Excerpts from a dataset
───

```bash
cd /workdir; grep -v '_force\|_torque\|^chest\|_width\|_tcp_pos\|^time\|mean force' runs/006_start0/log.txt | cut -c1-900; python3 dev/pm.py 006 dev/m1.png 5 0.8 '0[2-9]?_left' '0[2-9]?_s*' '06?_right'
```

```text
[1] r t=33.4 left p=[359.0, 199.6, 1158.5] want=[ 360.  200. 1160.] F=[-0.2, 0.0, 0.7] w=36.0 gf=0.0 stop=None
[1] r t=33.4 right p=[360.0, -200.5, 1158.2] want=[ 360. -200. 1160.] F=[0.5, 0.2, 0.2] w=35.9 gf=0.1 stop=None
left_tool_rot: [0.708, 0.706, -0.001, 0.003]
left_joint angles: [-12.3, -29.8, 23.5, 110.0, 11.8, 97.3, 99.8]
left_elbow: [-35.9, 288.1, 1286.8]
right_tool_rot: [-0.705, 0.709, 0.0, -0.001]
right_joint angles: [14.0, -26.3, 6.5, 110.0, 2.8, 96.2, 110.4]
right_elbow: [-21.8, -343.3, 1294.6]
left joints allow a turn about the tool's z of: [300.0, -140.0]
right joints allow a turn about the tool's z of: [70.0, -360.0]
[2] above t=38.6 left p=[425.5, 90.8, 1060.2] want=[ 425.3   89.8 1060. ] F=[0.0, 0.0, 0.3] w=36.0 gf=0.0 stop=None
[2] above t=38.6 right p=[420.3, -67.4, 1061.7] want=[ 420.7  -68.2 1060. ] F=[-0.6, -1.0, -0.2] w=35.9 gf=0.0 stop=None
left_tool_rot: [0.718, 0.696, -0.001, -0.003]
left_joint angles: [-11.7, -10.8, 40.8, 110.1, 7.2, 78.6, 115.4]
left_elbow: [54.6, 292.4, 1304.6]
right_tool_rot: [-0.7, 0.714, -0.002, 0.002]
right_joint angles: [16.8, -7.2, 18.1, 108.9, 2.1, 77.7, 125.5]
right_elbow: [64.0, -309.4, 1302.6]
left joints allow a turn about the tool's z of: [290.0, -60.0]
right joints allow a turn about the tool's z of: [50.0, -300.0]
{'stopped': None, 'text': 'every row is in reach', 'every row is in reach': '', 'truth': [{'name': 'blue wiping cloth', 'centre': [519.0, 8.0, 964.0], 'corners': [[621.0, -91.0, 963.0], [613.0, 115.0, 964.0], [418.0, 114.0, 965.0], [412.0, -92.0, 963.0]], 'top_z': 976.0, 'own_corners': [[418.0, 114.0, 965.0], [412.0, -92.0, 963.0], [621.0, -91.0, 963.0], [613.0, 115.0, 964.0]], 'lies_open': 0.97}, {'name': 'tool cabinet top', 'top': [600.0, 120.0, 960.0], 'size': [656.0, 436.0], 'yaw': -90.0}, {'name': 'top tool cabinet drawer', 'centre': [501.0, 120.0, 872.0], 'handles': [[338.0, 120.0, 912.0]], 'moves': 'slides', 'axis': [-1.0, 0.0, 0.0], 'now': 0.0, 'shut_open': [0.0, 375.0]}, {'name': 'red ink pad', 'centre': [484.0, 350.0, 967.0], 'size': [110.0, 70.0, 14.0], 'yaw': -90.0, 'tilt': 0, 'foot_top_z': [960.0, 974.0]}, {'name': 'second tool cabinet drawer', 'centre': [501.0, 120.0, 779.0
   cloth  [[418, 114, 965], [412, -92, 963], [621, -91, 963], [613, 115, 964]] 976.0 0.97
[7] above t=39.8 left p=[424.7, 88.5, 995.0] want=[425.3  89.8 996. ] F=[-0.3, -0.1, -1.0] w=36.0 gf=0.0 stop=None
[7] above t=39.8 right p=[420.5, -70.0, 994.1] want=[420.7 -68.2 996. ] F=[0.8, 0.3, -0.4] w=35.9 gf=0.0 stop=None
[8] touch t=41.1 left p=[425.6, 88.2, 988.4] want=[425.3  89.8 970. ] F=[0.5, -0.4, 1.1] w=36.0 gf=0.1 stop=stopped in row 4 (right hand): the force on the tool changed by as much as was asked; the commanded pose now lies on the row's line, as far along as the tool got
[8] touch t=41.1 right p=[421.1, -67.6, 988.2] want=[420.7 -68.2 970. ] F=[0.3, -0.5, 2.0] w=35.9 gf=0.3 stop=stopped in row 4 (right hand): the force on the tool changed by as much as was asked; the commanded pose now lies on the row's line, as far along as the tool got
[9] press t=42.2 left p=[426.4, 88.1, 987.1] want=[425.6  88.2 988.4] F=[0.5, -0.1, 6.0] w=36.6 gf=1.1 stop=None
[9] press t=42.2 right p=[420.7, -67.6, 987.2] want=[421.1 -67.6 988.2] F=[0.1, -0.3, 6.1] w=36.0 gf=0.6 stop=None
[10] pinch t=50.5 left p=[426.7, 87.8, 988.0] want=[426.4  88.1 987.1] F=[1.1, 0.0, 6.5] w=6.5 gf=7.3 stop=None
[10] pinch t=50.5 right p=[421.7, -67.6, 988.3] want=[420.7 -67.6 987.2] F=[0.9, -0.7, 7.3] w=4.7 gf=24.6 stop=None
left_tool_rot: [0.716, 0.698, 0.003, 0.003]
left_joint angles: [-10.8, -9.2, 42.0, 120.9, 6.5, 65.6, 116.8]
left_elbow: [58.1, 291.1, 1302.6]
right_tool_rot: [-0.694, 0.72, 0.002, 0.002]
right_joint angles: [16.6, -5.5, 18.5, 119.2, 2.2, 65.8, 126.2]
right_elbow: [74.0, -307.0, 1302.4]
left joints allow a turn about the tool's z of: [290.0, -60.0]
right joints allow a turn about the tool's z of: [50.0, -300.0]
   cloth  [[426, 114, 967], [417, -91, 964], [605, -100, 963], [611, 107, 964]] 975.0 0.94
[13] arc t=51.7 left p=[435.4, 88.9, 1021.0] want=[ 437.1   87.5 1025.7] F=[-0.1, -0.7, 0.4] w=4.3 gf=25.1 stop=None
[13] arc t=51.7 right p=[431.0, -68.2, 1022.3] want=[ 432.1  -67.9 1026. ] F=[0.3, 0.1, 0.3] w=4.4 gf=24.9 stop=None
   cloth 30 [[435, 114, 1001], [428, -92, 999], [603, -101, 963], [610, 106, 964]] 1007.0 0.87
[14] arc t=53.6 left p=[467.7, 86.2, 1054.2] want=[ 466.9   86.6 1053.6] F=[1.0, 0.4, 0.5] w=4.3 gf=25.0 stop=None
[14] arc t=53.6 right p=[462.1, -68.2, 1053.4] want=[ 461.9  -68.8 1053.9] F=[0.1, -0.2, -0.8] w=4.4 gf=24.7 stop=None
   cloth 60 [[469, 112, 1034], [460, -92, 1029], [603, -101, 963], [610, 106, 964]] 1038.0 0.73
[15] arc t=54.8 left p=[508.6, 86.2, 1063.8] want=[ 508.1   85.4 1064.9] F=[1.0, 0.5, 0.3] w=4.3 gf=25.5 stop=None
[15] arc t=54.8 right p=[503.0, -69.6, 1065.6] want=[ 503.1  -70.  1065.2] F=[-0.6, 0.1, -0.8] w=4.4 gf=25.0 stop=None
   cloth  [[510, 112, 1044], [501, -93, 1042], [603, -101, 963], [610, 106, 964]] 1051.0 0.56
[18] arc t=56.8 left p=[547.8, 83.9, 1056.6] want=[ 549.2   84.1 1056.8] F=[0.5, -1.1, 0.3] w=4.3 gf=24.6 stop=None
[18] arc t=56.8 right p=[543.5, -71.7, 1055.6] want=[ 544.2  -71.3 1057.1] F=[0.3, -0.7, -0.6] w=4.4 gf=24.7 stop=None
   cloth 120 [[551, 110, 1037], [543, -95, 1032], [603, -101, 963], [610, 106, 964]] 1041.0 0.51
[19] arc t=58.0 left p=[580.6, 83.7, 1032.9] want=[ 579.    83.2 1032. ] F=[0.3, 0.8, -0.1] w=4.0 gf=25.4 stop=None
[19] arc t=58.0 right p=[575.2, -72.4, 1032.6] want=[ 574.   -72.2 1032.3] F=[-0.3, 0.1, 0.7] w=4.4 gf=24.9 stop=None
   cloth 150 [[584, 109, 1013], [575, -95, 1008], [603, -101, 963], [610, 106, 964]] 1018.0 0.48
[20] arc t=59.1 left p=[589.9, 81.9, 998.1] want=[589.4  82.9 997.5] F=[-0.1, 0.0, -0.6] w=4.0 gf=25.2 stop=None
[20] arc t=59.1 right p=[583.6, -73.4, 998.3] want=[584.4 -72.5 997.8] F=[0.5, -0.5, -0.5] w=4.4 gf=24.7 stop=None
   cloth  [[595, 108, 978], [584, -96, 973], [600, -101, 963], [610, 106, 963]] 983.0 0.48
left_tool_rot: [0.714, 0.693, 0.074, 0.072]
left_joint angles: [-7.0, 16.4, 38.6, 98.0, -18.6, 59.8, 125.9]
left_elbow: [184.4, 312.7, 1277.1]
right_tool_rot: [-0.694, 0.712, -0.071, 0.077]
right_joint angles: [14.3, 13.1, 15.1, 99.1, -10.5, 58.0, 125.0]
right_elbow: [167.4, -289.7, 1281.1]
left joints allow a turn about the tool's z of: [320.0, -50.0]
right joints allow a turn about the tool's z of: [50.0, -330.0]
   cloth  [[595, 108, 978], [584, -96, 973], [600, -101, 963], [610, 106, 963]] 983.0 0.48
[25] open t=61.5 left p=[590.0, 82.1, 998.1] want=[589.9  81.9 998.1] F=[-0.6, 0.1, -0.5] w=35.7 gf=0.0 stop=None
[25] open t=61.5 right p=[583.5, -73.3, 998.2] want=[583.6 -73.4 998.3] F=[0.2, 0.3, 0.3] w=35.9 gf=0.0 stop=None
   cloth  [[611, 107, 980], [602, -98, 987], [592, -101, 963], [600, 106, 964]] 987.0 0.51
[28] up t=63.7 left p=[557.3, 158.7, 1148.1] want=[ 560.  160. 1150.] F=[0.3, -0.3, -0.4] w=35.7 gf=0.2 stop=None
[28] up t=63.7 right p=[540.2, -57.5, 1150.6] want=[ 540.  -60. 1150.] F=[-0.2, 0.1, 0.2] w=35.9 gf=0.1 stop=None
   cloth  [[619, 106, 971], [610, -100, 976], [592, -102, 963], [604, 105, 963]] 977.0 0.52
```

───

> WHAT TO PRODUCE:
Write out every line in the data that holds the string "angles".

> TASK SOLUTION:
left_joint angles: [-12.3, -29.8, 23.5, 110.0, 11.8, 97.3, 99.8]
right_joint angles: [14.0, -26.3, 6.5, 110.0, 2.8, 96.2, 110.4]
left_joint angles: [-11.7, -10.8, 40.8, 110.1, 7.2, 78.6, 115.4]
right_joint angles: [16.8, -7.2, 18.1, 108.9, 2.1, 77.7, 125.5]
left_joint angles: [-10.8, -9.2, 42.0, 120.9, 6.5, 65.6, 116.8]
right_joint angles: [16.6, -5.5, 18.5, 119.2, 2.2, 65.8, 126.2]
left_joint angles: [-7.0, 16.4, 38.6, 98.0, -18.6, 59.8, 125.9]
right_joint angles: [14.3, 13.1, 15.1, 99.1, -10.5, 58.0, 125.0]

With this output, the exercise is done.